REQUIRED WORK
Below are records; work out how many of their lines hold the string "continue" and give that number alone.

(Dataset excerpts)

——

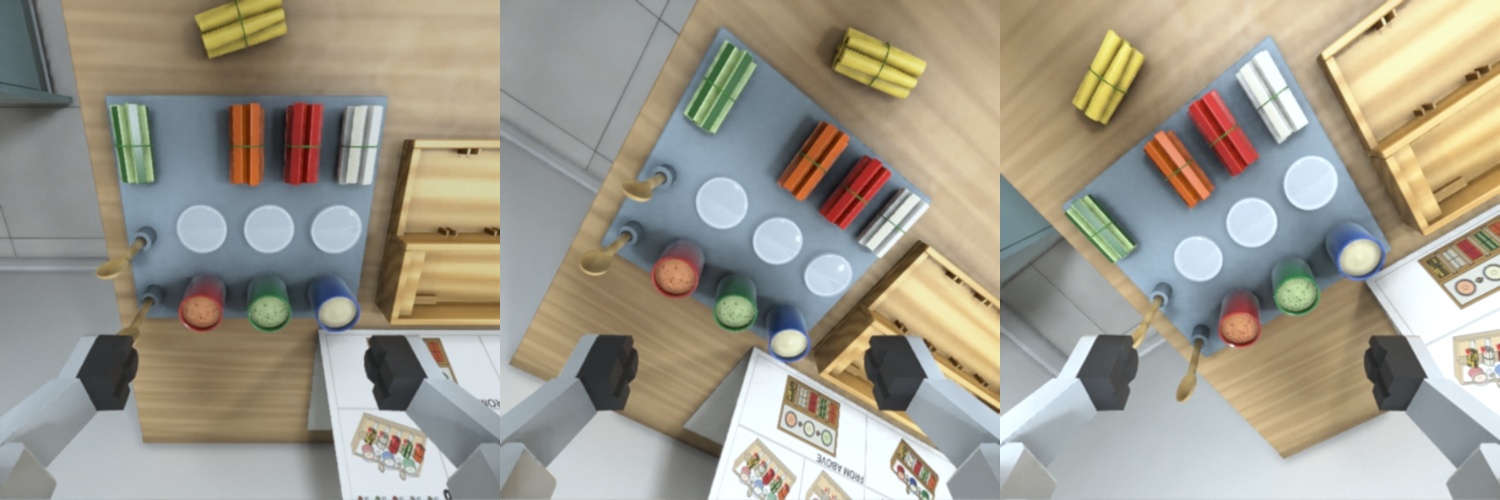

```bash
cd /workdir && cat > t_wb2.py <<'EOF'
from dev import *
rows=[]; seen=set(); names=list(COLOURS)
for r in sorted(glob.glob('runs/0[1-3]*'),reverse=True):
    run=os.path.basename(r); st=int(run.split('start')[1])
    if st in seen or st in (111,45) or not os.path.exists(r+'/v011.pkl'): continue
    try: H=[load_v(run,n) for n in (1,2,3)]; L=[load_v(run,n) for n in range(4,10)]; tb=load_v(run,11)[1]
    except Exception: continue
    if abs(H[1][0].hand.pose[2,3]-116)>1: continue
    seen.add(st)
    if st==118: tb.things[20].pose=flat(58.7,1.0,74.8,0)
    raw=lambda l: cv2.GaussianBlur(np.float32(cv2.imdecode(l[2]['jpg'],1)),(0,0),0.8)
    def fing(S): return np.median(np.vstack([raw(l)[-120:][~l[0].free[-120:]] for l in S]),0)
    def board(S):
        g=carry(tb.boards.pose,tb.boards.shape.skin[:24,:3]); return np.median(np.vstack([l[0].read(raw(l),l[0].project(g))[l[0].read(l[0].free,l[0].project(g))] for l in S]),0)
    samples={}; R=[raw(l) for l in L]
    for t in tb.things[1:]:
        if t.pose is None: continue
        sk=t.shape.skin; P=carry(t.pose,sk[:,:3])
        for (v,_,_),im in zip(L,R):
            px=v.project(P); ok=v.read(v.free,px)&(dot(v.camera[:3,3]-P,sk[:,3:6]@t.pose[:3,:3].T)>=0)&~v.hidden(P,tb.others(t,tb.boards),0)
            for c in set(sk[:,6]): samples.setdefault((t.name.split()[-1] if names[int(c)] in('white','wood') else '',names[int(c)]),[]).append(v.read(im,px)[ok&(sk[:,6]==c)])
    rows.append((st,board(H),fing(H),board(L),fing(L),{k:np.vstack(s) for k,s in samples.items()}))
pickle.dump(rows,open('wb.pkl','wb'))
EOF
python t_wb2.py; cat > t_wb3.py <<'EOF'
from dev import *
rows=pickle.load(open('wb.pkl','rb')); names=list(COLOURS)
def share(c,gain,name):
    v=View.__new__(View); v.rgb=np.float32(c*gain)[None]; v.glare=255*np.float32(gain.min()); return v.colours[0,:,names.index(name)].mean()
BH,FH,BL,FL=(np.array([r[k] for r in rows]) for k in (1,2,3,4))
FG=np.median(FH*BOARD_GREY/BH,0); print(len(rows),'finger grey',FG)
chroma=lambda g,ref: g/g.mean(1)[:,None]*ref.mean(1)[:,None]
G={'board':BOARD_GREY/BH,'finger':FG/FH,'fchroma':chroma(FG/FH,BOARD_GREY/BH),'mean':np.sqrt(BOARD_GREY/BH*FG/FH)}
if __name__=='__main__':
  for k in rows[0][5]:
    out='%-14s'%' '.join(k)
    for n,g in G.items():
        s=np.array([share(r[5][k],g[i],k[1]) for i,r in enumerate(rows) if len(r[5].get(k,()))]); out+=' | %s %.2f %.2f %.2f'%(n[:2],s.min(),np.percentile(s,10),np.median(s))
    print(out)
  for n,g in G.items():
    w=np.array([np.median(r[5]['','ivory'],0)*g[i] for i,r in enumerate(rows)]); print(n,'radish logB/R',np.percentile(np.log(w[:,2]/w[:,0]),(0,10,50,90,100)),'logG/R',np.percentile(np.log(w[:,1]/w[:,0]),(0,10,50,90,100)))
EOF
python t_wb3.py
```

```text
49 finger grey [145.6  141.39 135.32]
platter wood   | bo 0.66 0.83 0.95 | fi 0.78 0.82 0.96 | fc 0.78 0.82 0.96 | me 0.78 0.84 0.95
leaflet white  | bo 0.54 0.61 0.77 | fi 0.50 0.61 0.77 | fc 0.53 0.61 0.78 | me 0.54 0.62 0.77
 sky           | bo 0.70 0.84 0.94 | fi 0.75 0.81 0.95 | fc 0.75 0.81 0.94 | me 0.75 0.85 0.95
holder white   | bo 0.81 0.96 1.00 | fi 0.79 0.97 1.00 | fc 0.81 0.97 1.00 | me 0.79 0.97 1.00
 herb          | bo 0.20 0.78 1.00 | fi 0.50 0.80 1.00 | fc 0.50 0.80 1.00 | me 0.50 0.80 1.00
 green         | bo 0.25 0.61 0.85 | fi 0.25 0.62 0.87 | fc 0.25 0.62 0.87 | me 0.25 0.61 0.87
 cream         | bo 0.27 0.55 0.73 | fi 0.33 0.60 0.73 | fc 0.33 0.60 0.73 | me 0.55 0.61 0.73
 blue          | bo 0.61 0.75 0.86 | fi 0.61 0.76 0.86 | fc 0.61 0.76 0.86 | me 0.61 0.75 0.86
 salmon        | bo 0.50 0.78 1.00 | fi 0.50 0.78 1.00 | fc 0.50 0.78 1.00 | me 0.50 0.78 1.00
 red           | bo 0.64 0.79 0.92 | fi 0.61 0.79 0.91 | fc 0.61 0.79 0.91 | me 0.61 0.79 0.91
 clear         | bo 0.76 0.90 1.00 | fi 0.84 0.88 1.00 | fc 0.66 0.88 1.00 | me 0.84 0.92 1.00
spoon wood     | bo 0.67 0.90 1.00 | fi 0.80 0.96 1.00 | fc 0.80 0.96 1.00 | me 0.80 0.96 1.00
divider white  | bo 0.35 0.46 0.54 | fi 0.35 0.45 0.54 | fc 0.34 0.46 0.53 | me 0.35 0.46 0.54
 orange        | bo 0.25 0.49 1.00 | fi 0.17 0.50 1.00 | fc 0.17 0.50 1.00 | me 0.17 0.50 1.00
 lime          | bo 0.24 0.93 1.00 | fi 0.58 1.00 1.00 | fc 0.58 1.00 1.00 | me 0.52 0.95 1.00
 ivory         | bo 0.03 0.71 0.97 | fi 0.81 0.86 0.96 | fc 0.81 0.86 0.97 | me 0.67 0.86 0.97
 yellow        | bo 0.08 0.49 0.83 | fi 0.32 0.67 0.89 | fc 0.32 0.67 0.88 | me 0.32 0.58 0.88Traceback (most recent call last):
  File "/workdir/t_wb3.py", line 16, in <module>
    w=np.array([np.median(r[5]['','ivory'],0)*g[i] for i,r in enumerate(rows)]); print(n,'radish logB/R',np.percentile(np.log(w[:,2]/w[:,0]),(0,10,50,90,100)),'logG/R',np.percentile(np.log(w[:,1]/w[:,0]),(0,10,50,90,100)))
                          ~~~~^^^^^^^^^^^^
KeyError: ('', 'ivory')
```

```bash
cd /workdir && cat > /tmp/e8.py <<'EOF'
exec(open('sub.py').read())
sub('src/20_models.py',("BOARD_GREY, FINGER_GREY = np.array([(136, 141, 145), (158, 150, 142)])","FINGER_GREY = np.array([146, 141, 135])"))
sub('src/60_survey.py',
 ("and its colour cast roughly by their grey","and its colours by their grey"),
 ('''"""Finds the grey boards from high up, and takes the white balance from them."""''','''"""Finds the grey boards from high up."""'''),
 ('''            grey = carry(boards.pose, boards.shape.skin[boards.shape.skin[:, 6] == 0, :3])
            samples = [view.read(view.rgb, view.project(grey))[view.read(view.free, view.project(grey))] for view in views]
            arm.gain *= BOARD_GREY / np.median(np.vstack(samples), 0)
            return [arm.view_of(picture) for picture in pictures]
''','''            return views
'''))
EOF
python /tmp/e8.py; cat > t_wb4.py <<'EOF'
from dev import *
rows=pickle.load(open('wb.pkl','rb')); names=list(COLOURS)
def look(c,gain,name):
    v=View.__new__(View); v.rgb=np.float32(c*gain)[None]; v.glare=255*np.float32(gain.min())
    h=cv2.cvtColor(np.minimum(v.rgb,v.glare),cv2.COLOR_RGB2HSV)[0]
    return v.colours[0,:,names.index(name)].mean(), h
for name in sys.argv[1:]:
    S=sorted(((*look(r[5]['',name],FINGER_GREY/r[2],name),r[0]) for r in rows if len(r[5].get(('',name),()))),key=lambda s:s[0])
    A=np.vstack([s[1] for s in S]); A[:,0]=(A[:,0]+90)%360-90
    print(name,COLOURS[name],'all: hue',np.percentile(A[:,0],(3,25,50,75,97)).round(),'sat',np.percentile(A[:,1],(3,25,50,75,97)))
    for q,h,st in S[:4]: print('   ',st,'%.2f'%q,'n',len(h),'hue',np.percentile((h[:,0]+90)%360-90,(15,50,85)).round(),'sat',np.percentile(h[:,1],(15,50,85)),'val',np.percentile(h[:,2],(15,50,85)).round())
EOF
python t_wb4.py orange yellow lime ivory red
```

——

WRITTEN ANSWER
4